Артамон Матвеев оставался доверенным человеком царя Алексея Михайловича в контактах с Богданом Хмельницким. Когда решение о принятии казаков в подданство царя Алексея Михайловича было поддержано Земским собором 1 октября 1653 года, необходимо было подтвердить его присягой казаков Войска Запорожского. Их, конечно, еще не рассматривали как обычных подданных московского царя, но в ответ на обещанное покровительство ожидали гарантий ввиду совместных действий в начинавшейся войне с Польшей. Никто не знал, как должна быть организована присяга; прецедентов не существовало, поэтому сторонам оставалось договариваться о приемлемых шагах в направлении взаимовыгодного союза.
Принимать присягу гетмана Богдана Хмельницкого было направлено посольство во главе с боярином Василием Васильевичем Бутурлиным, окольничим Иваном Васильевичем Алферьевым и думным дьяком Ларионом Дмитриевичем Лопухиным (он и раньше ездил в гонцах к Хмельницкому). Еще один участник прежних посольств к гетману стрелецкий голова Артамон Матвеев должен был снова провожать послов в гетманскую ставку. Конечно, его функции не исчерпывались одной охраной. Включение такого человека, как Матвеев, хорошо знавшего обстоятельства тайных переговоров с Хмельницким, было не случайным. Понимали это и московские послы. Когда их миссия была исполнена, именно Артамон Матвеев был отослан с «сеунчем» — радостной вестью к царю о состоявшейся присяге Войска Запорожского на Переяславской раде 8 января 1654 года.

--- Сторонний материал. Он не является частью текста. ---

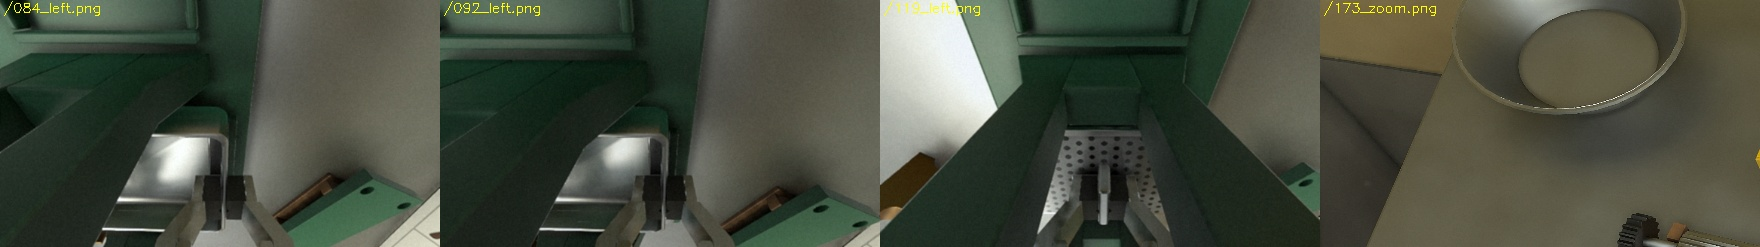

Для царя Алексея Михайловича это был важнейший момент; в искреннем порыве — получилось! — он лично наградил сеунщика, пожаловав его кафтаном с царского плеча и бросив к ногам дорогую шапку. Такую сцену невозможно было забыть! Даже после объявления войны польскому королю в защиту «царской чести» оставалась возможность отказа казаков Войска Запорожского от прежних договоренностей, а это сразу означало бы крах всей начатой кампании. Оставлять «черкас» за спиной было никак нельзя, и совсем другое дело, когда они присягнули царю на верность. Теперь царь Алексей Михайлович начал готовиться к войне. Артамон Матвеев, уже замеченный и выделенный перед всеми на публичной встрече гонцов, сообщивших о Переяславской раде, вместе со своим приказом стрельцов был назначен царем Алексеем Михайловичем в свой Государев полк.